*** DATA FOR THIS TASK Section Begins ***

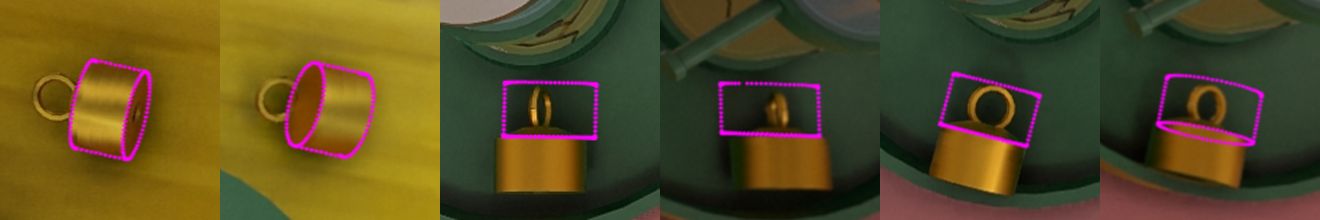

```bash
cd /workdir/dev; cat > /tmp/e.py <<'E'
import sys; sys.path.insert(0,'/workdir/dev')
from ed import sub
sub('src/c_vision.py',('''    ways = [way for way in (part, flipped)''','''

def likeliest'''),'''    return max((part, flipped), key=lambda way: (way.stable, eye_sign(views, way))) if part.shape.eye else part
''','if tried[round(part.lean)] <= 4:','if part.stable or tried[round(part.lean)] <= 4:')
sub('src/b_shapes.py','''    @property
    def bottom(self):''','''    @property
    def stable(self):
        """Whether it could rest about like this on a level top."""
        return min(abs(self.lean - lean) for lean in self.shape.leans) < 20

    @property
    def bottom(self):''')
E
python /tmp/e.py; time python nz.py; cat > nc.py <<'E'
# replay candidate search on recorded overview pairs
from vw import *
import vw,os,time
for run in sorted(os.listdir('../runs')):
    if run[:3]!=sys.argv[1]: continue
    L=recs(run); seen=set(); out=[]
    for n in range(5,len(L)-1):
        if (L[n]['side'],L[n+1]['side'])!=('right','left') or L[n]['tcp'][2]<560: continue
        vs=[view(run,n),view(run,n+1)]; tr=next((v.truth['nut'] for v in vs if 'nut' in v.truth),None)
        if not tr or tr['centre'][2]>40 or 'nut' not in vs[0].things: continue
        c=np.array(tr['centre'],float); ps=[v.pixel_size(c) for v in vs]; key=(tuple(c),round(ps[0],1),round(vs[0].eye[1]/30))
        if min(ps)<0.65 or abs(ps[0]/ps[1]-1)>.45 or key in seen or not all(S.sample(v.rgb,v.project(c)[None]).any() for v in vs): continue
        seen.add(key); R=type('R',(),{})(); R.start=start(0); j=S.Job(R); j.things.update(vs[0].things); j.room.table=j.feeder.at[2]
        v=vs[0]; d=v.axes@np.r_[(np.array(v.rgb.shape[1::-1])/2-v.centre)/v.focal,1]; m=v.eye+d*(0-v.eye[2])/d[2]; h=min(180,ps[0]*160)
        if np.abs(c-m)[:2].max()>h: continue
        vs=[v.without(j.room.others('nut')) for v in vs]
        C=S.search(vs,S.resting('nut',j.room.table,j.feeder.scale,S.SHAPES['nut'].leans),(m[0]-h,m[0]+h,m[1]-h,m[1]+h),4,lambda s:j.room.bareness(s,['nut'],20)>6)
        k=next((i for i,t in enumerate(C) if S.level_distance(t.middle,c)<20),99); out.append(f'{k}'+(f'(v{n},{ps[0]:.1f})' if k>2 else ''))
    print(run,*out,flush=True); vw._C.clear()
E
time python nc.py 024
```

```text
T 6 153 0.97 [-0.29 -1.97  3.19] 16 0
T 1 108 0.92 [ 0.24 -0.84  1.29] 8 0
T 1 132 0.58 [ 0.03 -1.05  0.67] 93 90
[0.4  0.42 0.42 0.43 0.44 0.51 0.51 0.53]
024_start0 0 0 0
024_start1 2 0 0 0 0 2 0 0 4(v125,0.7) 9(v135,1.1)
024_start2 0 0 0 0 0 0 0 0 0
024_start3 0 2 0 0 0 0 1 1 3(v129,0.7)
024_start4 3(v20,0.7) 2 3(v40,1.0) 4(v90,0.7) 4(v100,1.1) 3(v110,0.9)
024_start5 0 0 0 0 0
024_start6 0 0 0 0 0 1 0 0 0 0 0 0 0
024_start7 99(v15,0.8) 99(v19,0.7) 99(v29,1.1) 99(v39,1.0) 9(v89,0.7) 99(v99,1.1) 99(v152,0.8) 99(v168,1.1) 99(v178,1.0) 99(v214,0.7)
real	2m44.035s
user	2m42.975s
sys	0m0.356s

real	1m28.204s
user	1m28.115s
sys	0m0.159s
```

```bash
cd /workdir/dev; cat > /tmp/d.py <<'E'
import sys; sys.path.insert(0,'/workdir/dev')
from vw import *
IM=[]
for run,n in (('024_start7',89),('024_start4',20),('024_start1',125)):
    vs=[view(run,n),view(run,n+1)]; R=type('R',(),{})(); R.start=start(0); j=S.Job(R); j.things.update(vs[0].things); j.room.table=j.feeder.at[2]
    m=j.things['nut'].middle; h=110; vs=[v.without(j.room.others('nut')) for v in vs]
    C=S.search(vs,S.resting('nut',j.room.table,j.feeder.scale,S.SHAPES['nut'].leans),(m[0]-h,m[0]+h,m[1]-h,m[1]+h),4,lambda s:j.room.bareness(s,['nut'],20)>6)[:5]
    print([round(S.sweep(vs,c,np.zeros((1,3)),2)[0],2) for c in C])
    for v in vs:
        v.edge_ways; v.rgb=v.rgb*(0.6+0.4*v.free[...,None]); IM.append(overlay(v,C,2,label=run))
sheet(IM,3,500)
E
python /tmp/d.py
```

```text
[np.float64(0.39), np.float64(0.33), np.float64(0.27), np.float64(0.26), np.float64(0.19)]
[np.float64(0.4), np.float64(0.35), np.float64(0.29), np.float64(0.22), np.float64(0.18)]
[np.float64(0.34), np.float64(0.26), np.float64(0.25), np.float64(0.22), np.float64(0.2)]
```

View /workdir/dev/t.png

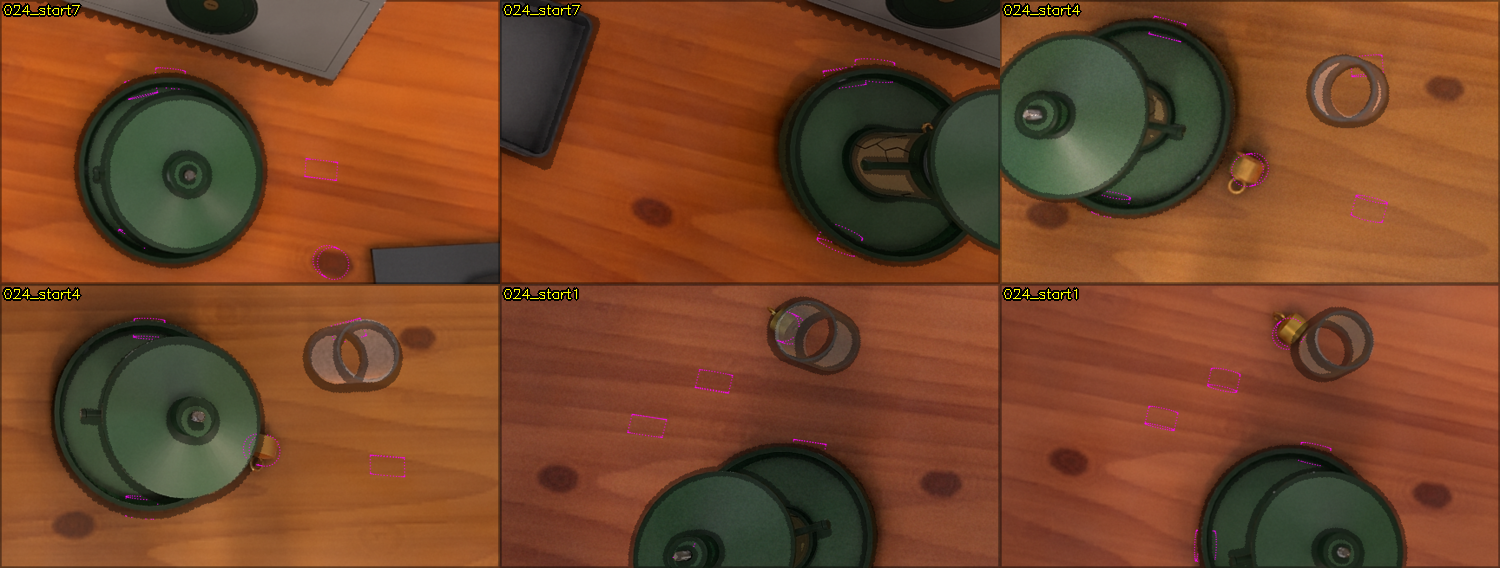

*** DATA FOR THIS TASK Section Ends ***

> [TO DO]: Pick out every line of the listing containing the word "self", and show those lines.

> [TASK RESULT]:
    def bottom(self):''','''    @property
    def stable(self):
        return min(abs(self.lean - lean) for lean in self.shape.leans) < 20
    def bottom(self):''')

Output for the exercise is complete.